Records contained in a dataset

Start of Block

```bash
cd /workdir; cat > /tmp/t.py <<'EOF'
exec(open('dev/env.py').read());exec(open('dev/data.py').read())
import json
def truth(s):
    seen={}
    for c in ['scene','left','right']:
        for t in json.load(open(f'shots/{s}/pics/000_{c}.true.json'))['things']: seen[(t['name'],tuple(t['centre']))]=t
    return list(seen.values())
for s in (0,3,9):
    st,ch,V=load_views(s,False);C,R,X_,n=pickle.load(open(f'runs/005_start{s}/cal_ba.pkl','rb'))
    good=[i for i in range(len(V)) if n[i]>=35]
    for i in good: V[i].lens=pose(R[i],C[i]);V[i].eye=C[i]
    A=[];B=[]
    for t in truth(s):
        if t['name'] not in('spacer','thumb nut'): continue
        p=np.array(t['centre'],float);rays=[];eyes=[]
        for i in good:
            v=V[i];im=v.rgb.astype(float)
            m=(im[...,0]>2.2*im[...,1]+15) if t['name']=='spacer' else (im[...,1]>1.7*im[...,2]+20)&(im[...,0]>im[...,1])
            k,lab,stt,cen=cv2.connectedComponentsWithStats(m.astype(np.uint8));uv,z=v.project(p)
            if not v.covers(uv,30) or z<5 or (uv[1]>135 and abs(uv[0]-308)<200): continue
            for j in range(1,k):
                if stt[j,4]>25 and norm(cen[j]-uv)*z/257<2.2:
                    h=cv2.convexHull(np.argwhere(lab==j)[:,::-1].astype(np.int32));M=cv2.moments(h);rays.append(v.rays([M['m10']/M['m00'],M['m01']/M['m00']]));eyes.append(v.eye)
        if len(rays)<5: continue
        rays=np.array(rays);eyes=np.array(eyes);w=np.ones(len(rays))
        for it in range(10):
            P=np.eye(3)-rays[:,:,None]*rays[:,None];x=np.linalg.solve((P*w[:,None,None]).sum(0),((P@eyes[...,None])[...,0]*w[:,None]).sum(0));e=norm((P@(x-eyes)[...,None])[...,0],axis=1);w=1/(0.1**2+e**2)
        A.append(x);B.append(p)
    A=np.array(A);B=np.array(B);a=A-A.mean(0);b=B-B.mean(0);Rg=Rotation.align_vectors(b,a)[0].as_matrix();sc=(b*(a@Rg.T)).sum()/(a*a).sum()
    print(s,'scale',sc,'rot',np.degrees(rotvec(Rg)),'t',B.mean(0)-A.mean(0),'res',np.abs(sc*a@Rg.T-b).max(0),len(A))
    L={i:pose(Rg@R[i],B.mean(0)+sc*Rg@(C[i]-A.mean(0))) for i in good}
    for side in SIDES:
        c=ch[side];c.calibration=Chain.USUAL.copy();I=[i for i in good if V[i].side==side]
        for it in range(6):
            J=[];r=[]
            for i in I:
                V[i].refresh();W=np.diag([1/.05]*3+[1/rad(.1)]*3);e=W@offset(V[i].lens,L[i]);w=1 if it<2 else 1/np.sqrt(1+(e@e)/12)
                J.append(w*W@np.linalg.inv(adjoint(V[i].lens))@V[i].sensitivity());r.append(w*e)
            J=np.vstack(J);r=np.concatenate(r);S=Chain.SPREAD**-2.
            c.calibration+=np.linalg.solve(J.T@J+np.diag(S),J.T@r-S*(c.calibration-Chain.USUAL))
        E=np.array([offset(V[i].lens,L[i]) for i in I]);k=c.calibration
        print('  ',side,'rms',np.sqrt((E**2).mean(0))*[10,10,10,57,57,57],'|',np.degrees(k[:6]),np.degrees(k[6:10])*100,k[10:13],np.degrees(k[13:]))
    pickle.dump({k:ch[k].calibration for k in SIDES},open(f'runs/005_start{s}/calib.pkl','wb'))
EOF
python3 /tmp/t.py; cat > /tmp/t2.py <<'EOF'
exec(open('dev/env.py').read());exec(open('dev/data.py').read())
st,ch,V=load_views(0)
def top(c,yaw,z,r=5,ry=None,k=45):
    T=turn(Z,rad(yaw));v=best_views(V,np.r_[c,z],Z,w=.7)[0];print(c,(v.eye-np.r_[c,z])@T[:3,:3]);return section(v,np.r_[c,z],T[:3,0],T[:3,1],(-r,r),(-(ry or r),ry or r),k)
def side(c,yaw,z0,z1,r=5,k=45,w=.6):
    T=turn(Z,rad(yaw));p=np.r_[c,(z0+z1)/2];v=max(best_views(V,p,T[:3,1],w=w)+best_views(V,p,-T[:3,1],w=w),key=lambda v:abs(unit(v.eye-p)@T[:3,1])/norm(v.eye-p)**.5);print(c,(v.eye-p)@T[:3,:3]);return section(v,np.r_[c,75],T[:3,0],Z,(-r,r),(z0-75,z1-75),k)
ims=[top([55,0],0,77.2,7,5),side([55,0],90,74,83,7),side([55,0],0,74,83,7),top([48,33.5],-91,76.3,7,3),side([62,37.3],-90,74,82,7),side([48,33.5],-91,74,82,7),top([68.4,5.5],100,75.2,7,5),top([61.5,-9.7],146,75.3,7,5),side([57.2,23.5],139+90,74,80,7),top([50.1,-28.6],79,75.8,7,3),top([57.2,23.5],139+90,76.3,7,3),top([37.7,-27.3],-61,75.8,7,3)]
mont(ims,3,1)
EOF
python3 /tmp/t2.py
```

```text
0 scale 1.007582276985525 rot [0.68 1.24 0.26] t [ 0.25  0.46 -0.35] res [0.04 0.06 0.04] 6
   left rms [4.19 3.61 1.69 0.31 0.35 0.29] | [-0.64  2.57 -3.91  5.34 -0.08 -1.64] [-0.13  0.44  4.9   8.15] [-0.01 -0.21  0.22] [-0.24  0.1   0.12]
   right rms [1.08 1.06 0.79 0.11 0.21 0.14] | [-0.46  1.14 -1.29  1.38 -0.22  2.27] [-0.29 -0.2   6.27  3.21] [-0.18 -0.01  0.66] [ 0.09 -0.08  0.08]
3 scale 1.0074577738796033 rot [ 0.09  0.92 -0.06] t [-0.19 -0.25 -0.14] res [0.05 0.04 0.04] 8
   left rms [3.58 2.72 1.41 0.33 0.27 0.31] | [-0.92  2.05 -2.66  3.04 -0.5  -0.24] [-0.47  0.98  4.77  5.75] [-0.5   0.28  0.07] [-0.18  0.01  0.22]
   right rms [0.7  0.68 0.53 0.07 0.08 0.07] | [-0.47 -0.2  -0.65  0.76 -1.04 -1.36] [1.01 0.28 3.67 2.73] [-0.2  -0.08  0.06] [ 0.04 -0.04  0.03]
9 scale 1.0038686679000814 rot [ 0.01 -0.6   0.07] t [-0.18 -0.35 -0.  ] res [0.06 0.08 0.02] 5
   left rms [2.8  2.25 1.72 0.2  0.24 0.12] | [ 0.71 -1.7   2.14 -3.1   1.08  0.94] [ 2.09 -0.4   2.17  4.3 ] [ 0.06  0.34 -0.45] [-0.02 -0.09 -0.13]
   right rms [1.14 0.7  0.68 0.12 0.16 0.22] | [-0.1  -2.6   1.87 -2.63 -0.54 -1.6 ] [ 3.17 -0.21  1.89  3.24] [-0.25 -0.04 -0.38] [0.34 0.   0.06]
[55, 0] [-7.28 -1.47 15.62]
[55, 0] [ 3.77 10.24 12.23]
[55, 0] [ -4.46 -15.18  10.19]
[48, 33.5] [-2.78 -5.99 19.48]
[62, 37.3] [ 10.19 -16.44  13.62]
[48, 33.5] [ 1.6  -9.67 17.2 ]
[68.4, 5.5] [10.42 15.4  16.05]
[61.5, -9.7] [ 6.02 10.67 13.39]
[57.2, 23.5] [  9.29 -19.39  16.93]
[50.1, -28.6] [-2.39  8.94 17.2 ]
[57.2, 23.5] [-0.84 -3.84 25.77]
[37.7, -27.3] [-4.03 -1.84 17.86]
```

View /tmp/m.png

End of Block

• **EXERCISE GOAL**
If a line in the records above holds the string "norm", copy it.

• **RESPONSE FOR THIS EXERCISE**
                if stt[j,4]>25 and norm(cen[j]-uv)*z/257<2.2:
            P=np.eye(3)-rays[:,:,None]*rays[:,None];x=np.linalg.solve((P*w[:,None,None]).sum(0),((P@eyes[...,None])[...,0]*w[:,None]).sum(0));e=norm((P@(x-eyes)[...,None])[...,0],axis=1);w=1/(0.1**2+e**2)
    T=turn(Z,rad(yaw));p=np.r_[c,(z0+z1)/2];v=max(best_views(V,p,T[:3,1],w=w)+best_views(V,p,-T[:3,1],w=w),key=lambda v:abs(unit(v.eye-p)@T[:3,1])/norm(v.eye-p)**.5);print(c,(v.eye-p)@T[:3,:3]);return section(v,np.r_[c,75],T[:3,0],Z,(-r,r),(z0-75,z1-75),k)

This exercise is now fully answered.